Petrus proudly shows off the facilities and I get to meet a handful of fresh faced workers who eloquently explain their role on the farm and the training they have received, facilitated by VinPro and various training programmes, to qualify them for their specific positions. The results are everywhere and on all levels. Petrus can remember a time not so long ago when 1 or 2 scholars passed matric. Last year 12 out of 13 candidates matriculated successfully. Row upon row of beautiful worker cottages are surpassed only by their bountiful gardens and there is so much more.

And of course the Bosman Family Vineyards wines can speak for themselves: Platter 2017 awarded 5 stars to their Twyfeling, describing it as a ‘stylish bushvine cinsaut’; and 4 ½ stars to the Optenhorst Chenin Blanc made from a 64 year old vineyard. But this wasn’t just a lucky strike, another 8 wines received 4 stars, proving that this is truly a quality cellar, cocking a snook at the perception that transformation wines are mediocre.

“The secret of our success,” explains Petrus, “is that we believe an inclusive business model is good business for the long term.” 

And his advice to other wine growers? “Don’t feel daunted by the task, just work with the people and institutions that are already in place. Opportunities will come and you will see a difference.”

Meet some of the movers and shakers on the farm that are making a difference on all levels:

Rita Andreas: Drakenstein Municipality: Rural Development
Rita was born and brought up on the farm, beginning adult life as a general worker in the vineyards. But she soon worked her way into the office and became Personnel Manager is 2003. She was the founding chairperson of the Adama Workers Trust but now works at the Drakenstein Municipality where she involves herself in a whole host of community projects on the farms and in the wider community as a mentor and project manager

Natasha Williams: Junior Winemaker
Natasha received her B Sc. Oenology and Viticulture cum laude from Stellenbosch in 2013. She joined the Bosman cellar in 2014, working under Corlea Fourie, Head of Wine and Viticulture.

Mariaan Samuels: Tunnel Manager
Mariaan spent several years managing the chemical store at the nursery before taking over the management of the vine propagation tunnels. She grew up on the farm as her parents are also employed there.

Ruth Faro: Chemical store manager and Youth Mentor
Ruth originally wanted to become a social worker and so studied People-Centred Community Development through UNISA. She was then selected for the work readiness programme presented by the Pinotage Youth Development Academy, an NGO which focusses on skills capacity development within the wine industry. After that she completed the Skills Fusion programme facilitated by VinPro where she learnt about Plant Production amongst other wine industry skills.
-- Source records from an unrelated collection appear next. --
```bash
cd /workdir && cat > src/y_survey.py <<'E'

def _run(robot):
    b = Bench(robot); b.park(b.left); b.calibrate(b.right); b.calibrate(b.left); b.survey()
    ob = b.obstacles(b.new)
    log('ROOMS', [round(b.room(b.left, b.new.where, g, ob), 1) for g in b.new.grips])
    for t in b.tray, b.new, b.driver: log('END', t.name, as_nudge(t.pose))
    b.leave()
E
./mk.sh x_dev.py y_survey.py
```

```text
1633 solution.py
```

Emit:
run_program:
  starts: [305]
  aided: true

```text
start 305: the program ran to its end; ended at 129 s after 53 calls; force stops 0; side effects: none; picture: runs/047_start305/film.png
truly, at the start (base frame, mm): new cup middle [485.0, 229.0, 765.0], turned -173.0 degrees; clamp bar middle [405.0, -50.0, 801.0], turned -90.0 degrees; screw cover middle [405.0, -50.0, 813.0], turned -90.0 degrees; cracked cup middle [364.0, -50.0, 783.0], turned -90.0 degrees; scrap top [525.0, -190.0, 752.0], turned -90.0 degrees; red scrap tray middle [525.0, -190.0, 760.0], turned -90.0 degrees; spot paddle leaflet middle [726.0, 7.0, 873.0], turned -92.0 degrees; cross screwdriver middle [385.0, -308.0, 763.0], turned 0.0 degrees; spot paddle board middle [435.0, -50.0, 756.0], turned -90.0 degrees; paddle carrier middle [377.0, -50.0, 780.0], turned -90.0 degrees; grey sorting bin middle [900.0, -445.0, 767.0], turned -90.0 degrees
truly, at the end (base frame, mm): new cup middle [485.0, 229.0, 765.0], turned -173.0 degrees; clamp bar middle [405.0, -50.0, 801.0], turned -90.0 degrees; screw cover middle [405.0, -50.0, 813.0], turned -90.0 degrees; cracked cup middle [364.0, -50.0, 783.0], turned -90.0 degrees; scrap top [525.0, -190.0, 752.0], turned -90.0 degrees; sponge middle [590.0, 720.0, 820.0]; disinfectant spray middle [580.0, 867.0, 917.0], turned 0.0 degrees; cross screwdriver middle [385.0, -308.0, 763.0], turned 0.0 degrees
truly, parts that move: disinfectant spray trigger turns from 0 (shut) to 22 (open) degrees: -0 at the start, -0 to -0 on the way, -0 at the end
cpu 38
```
She has taken over management of the chemical store at the nursery, but also spends time mentoring the younger workers. So inspired was she with what she learnt at the Pinotage Academy that she is paying it forward as a mentor for the new students of 2017 and serves on the alumni committee.

Vytjie April: Adama Nursery School Principal
Long before Fairtrade, Fytjie ran a crèche on the farm for the workers’ children, pretty much free of charge. She found space in an abandoned parsonage next door to the primary school and looked after about 18 children every day while their parents (and her husband) worked on the farm. 

Fairtrade premiums allowed this informal child-minding group to be expanded into a fully-fledged pre-school with four classes and eight trained teachers in the renovated parsonage which now also houses a clinic, an office for a social worker and a computer centre for the older children to use after school.